Esas simulaciones no replican al 100 % la película a la que hacen referencia, pero cumplen el mismo papel que preset o filtro: aplicar un conjunto de ajustes coherentes que dan un determinado carácter a la imagen. El trabajo creativo no se limita a pulsar un botón; también implica elegir bien qué filtro utilizar, ajustar su intensidad, compensar la temperatura y el color global, y combinarlo con un buen revelado base.

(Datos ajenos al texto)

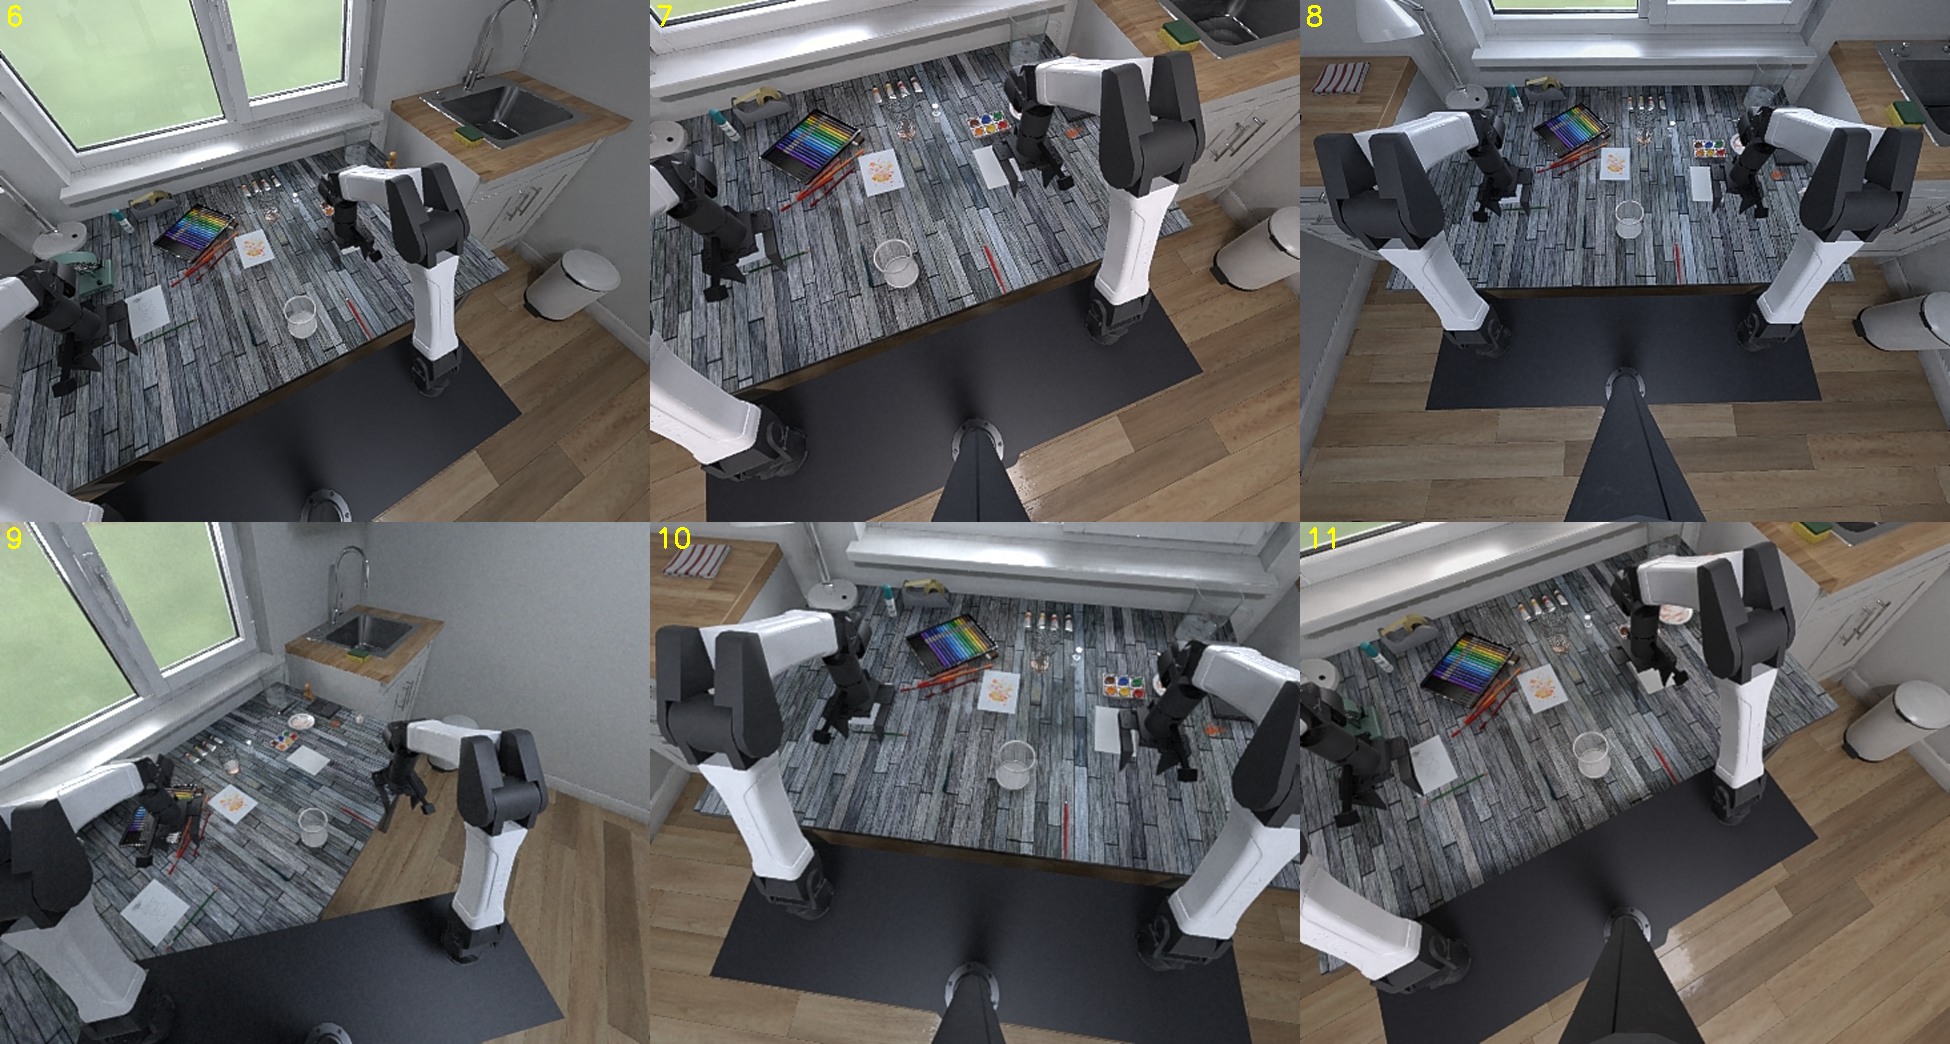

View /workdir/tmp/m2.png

Lo que de verdad marca la diferencia no es si usas filtros o no, sino calidad de la foto de partida y la intención con la que procesas. Una foto floja no se arregla con un preset milagroso, y una buena captura puede arruinarse con un filtro mal aplicado. Al revés, un filtro bien elegido puede ayudar a que una serie de imágenes tenga una coherencia estética muy atractiva.
Por eso tiene tanto sentido que, incluso si usas VSCO, RNI Films, DAZZ o Liit para dar personalidad, apoyes el trabajo base en Snapseed o Lightroom Mobile. corrección base antes del estilizado, y después aplicas el estilo que mejor encaje con el proyecto o con tu gusto personal. Esa combinación de revelado técnico y acabado estilístico es lo que da resultados realmente sólidos.
Al final, la elección entre Snapseed y Lightroom Mobile, y el modo en que los combinas con otras apps, se reduce a tu forma de fotografiar y al tiempo que quieres invertir. edición no destructiva sobre las fotos de iCloud. Si necesitas control avanzado, reducción de ruido potente, presets bien integrados y un flujo más cercano al mundo profesional, Lightroom Mobile encaja mejor, asumiendo el peaje de los duplicados y el ecosistema Adobe. Y siempre tienes la puerta abierta a sumar otras aplicaciones de filtros para terminar de dar a tus imágenes el carácter que tienes en la cabeza.